ANSI proposal for preprocessor strings

Henry Spencer henry at utzoo.UUCP
Sat Mar 30 06:07:19 AEST 1985


> ... I will simply reprint an old article of Henry's
> and let the net speculate as to why Henry's attitude about supporting
> ugly extensions to C seems to differ so wildly from one article to the
> next.
> [There follows my article saying "first-member union initialization
> is preferable to 'doing it right' because there is implementation
> experience with first-member and none with any of the various 'doing
> it right' schemes".]

I find it curious that Donn should cite this as a contradiction, or
a wild difference, from my articles saying "the Reiser preprocessor
extensions are vile and unportable, and should not be considered part
of C for ANSI purposes".  There is no contradiction at all, although
just why depends on how you resolve an ambiguity in Donn's comment:

1. "Henry supports first-member and not Reiser".  If you read the
	article carefully, you will see that in the (alas) absence of
	field-proven done-right solutions to union initialization, my
	preference would have been to leave it alone, i.e. nonexistent.
	I.e., I don't support first-member, although I understand why
	ANSI chose it rather than a paper proposal.

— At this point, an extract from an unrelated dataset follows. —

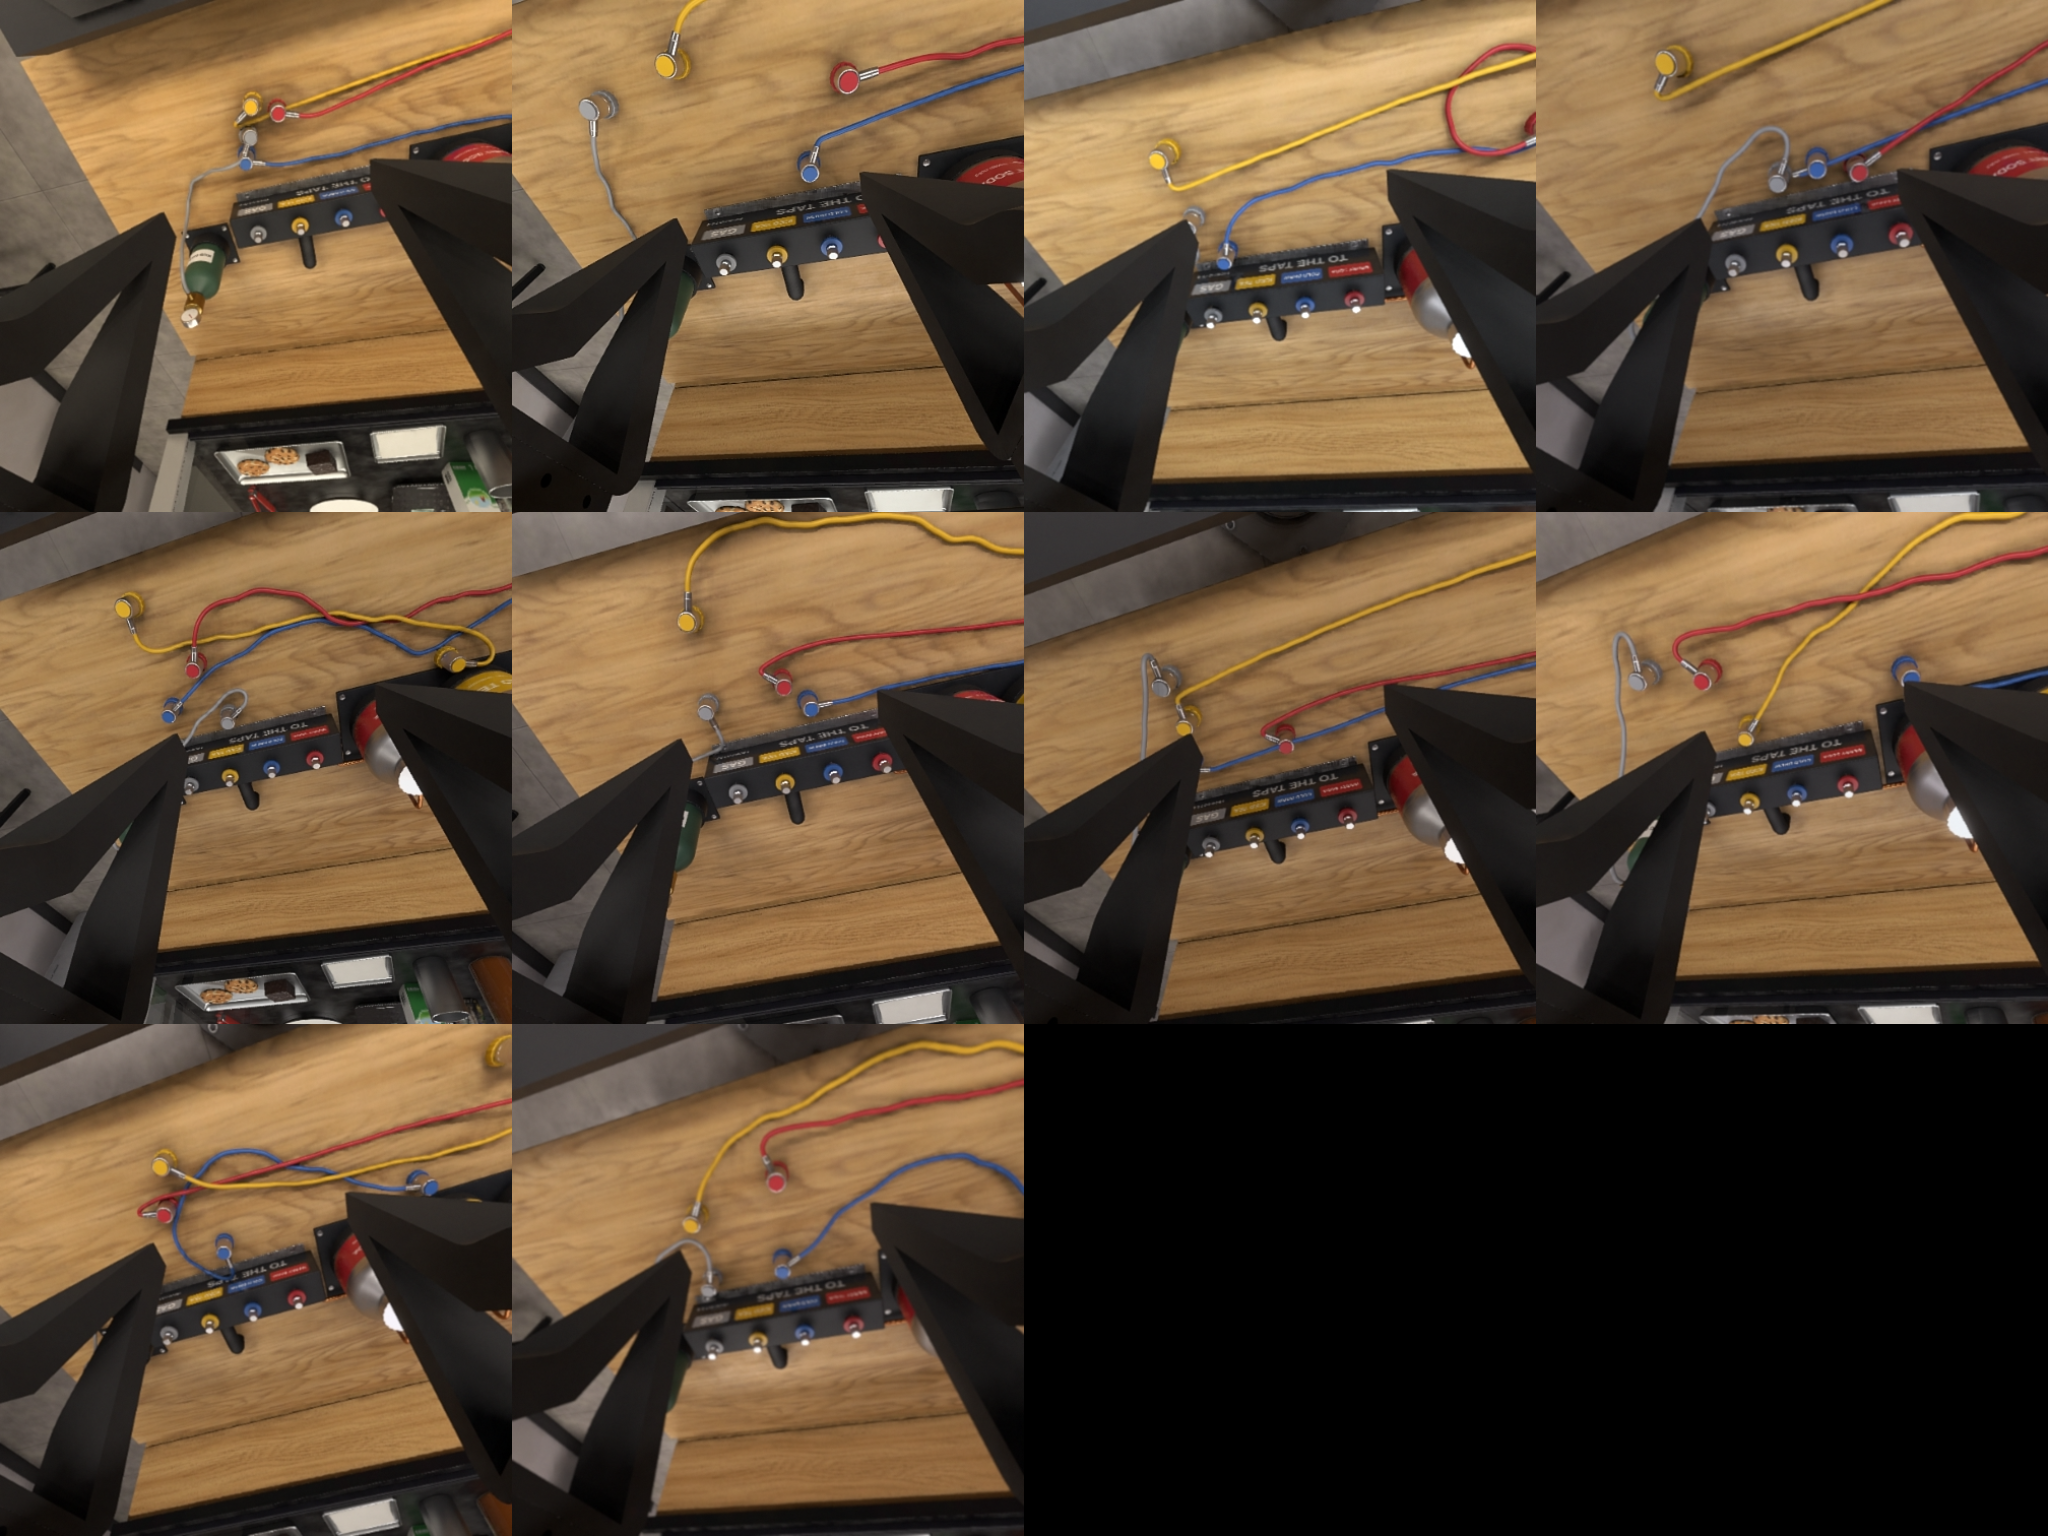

2. "Henry opposes 'done right' union initialization because there is
	no experience, and supports ANSI preprocessor features despite
	lack of experience".  The second part of that sentence is dead
	wrong, since I think the ANSI versions of token concatenation
	and in-string substitution only slightly less vile than the old
	Reiserisms, and think both should be stamped out like cockroaches.
	I have said so on the net.  I support neither.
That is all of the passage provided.